393 So. 2d 75 | Fla. Dist. Ct. App. | 1981
Mike BRANNON, Appellant,
v.
AUTO CENTER MANUFACTURING CO., Appellee.
District Court of Appeal of Florida, Fifth District.
*76 William D. Palmer and Christine K. Bilodeau of Carlton, Fields, Ward, Emmanuel, Smith & Cutler, P.A., Orlando, for appellant.
Joe Teague Caruso of Wolfe, Kirschenbaum, Caruso, Mosley & Kabboord, P.A., Cocoa Beach, for appellee.
FRANK D. UPCHURCH, Jr., Judge.
Appellant appeals from a summary final judgment enjoining him from accepting competing employment.
Appellant had been employed by appellee and as a condition of his employment, he executed an agreement not to compete for a period of one year after termination. After leaving Auto Center Manufacturing Company on March 22, 1979, he accepted a position with a competing company. Appellee sued seeking a permanent injunction and damages arising from appellant's breach of the agreement.
The trial court granted appellee's motion for partial summary judgment and enjoined appellant from accepting employment with a competing company for a period of one year. The court retained jurisdiction to consider an award of damages, attorney fees and costs. Appellant filed his notice of appeal from the partial final judgment.
Appellant raises as error that the lower court improperly granted an injunction against him.

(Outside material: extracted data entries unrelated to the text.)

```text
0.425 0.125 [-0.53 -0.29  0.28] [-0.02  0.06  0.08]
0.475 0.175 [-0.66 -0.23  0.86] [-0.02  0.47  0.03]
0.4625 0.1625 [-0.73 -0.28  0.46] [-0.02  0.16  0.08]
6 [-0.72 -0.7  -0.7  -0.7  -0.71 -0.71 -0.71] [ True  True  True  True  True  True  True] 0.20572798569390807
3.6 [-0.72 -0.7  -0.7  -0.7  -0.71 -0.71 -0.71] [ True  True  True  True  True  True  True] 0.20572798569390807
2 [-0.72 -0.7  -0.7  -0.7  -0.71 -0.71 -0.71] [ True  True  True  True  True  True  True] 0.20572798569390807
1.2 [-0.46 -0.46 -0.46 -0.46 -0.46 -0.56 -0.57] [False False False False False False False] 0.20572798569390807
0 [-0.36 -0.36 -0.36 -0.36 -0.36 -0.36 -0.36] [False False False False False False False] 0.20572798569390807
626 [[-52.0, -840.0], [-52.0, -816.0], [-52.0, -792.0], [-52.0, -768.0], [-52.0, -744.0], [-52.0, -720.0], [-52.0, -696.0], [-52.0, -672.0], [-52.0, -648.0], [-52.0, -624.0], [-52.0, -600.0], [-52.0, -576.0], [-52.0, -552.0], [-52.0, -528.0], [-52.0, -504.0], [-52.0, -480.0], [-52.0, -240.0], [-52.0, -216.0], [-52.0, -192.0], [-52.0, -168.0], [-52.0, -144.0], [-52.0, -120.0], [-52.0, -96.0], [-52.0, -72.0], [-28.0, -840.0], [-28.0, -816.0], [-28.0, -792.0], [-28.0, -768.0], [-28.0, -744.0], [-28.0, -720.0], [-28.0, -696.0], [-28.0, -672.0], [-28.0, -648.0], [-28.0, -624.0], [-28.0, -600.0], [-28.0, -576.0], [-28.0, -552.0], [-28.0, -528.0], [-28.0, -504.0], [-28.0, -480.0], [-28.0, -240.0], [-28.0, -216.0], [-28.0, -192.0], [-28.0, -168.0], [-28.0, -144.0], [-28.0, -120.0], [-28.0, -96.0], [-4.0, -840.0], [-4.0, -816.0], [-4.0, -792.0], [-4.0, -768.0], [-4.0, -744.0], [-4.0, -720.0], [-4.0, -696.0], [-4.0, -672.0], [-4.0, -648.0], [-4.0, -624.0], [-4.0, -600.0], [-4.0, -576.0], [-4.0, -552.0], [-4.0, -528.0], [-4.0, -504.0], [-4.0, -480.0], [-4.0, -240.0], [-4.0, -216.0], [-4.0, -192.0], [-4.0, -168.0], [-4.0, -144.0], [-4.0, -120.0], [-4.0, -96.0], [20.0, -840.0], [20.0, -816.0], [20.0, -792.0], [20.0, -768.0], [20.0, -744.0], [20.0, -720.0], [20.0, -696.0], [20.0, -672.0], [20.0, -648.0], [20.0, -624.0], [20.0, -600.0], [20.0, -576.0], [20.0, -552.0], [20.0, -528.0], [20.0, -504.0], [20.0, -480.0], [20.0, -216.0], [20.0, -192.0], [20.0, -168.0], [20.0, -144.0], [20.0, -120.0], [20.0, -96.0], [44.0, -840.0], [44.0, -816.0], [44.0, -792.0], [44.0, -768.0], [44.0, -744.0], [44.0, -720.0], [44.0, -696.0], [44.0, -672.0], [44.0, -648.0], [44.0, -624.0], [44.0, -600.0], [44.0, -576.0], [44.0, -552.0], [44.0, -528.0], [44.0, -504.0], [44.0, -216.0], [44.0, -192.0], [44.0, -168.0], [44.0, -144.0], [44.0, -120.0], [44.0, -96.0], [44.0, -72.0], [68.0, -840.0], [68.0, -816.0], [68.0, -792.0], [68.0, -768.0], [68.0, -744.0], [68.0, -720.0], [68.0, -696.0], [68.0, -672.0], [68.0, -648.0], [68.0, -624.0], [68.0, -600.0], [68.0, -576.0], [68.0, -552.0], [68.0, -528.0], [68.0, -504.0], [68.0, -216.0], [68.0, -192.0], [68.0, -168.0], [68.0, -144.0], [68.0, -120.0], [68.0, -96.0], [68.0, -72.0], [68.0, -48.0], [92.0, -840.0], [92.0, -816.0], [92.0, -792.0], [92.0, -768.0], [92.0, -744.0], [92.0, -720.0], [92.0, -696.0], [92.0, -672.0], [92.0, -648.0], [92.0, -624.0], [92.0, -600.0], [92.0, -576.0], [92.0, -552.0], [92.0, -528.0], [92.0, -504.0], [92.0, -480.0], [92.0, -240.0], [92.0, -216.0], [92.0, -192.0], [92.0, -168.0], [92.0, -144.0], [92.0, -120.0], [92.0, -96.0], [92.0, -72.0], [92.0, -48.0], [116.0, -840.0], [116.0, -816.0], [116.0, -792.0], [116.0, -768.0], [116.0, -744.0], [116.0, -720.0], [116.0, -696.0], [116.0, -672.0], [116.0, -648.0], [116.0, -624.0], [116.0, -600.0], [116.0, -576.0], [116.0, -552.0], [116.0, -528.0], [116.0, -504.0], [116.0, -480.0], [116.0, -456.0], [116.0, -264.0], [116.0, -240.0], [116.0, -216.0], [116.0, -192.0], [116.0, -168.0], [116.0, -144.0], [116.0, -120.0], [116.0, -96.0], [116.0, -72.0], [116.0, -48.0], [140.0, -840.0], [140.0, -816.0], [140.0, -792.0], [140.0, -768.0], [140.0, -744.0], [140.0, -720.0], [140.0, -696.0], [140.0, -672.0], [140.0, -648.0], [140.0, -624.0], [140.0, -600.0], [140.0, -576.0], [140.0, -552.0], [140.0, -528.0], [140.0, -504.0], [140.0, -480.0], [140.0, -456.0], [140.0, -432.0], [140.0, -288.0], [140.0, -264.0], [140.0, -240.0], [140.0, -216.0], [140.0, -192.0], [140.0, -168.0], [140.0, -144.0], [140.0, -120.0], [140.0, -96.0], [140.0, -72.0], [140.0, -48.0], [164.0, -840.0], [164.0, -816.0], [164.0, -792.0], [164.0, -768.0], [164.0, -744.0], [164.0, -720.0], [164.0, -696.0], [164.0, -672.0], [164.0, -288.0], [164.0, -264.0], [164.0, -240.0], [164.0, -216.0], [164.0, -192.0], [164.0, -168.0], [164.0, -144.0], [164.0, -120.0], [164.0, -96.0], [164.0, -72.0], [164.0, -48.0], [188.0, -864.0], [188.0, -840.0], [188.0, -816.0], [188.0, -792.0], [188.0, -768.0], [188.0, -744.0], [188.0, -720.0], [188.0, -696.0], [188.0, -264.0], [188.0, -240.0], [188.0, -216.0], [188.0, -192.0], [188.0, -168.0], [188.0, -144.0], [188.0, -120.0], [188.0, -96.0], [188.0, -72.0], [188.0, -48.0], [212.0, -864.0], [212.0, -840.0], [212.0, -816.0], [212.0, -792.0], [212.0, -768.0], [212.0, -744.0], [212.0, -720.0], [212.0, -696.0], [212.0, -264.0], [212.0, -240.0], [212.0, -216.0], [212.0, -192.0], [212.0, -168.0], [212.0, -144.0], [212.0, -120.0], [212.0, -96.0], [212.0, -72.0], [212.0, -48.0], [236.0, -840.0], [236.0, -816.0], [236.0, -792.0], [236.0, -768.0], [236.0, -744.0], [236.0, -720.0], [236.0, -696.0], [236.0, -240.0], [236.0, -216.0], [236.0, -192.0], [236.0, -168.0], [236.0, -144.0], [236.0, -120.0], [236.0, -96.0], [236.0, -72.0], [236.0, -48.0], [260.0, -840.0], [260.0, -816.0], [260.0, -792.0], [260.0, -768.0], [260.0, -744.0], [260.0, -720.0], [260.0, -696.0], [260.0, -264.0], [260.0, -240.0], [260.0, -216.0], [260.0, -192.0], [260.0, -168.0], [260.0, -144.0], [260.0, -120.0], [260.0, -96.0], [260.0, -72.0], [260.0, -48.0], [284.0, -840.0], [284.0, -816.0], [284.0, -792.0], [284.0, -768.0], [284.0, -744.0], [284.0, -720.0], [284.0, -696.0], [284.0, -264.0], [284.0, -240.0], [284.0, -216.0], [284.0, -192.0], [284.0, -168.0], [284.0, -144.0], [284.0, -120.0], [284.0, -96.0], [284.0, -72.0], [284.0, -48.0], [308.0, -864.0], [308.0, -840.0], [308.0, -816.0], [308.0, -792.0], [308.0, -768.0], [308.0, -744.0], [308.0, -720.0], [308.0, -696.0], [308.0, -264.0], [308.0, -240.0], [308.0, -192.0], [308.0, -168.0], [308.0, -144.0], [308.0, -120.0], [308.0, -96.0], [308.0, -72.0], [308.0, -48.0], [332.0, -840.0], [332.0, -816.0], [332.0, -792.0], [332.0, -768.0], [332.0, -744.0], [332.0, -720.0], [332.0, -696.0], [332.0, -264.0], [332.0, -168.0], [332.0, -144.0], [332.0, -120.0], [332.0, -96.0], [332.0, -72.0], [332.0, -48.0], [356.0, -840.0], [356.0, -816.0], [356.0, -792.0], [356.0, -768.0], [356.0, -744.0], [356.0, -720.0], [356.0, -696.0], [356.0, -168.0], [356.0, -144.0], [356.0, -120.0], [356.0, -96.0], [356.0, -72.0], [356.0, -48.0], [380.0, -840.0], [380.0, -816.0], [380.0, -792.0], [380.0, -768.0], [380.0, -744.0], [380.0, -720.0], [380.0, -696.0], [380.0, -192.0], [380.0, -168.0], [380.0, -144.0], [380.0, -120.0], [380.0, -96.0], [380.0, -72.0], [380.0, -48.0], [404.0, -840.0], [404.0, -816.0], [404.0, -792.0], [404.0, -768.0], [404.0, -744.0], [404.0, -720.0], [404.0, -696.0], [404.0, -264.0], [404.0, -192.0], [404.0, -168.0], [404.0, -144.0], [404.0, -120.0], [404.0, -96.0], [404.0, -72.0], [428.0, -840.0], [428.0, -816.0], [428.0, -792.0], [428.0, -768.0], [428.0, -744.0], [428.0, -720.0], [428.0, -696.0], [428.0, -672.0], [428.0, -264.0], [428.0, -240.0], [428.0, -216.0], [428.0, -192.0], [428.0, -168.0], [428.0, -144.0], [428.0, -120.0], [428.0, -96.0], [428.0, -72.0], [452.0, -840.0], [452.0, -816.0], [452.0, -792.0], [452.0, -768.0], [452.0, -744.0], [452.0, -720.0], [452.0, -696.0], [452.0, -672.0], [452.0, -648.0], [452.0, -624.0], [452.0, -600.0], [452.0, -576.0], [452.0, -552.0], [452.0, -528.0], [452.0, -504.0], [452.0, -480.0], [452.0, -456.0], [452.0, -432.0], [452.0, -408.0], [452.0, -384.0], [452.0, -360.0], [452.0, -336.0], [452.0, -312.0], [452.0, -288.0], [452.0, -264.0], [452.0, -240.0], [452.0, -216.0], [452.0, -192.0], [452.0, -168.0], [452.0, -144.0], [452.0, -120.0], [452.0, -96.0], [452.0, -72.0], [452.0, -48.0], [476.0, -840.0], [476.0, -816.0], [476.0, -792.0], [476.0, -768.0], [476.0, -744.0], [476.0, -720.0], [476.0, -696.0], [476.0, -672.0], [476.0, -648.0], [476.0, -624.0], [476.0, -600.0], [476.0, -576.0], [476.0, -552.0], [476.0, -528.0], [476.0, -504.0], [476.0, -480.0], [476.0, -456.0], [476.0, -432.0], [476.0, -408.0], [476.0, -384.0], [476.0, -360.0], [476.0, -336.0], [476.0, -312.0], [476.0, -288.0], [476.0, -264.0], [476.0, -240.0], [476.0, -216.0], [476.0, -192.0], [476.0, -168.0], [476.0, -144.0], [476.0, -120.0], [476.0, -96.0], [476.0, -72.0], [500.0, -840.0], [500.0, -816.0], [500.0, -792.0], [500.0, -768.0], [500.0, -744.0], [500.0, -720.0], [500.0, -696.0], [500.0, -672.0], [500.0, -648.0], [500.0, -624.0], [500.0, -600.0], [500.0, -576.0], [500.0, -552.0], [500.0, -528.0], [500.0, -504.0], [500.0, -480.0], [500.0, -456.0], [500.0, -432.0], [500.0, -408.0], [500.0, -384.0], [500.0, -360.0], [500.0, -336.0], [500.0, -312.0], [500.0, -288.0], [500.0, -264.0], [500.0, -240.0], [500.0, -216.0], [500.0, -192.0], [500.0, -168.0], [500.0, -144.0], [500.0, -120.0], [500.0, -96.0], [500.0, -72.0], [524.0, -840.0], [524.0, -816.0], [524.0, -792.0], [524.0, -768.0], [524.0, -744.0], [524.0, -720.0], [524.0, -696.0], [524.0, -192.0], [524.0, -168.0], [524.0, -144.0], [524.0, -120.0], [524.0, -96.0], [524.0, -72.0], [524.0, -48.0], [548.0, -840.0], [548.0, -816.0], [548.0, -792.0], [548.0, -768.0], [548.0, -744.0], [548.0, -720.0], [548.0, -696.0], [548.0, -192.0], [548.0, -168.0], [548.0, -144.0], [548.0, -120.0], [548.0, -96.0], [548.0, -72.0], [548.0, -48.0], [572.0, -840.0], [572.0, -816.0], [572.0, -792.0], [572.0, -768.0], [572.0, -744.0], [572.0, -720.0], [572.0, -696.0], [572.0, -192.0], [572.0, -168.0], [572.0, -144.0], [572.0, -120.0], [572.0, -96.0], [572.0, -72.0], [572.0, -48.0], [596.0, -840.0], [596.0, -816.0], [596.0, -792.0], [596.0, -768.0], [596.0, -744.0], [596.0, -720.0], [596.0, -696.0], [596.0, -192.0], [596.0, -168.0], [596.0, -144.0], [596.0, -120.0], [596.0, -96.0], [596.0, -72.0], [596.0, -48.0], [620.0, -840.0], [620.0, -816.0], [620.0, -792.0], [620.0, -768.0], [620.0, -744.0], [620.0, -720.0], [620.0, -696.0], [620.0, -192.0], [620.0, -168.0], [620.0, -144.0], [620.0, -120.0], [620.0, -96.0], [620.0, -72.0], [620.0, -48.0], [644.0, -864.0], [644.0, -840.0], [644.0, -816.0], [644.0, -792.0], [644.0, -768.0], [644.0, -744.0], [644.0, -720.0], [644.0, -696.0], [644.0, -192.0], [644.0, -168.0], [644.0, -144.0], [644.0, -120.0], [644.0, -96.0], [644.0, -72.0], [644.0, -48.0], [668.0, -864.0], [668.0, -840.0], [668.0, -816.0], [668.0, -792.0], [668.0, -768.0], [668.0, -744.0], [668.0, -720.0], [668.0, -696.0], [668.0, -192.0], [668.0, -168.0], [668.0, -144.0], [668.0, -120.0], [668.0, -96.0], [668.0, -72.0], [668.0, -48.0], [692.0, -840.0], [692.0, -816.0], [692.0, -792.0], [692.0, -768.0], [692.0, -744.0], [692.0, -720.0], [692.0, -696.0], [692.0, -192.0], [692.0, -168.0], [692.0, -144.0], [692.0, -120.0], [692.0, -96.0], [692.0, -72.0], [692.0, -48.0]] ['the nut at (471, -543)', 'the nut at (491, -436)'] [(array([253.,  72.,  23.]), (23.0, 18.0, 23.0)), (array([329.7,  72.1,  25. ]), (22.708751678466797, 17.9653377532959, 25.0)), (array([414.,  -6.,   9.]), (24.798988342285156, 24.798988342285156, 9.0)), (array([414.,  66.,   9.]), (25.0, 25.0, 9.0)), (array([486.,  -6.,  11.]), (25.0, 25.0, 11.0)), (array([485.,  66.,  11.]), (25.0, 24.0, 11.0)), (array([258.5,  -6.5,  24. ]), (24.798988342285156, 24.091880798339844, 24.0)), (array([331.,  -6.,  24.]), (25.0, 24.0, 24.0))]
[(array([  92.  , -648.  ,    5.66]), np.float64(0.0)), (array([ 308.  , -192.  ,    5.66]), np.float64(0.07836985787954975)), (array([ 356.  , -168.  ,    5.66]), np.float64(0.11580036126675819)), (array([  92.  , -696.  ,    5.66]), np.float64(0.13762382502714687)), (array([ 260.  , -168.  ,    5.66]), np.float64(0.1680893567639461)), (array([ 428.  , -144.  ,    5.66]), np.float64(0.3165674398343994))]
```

The injunction was entered on March 3, 1980, nineteen days prior to the date the non-compete agreement was to expire according to its own terms. Subsequently, appellee applied for an award of damages. At the hearing on damages, the parties stipulated before the court the terms of a settlement. The court recited that the terms of the settlement were set forth as a part of the final judgment. The final judgment for damages was entered awarding appellee $14,000; $3,000 of which were for attorney fees and $11,000 for "damages sustained by appellee as a result of the loss of profit and unfair competition of the appellant in violating the terms of the employment contract from the date of termination of employment up until the date of the entry of this final judgment." No mention was made as to the disposition of the injunction. No appeal was taken from the damage judgment and no application was made to the trial court to cancel the injunction because of the settlement.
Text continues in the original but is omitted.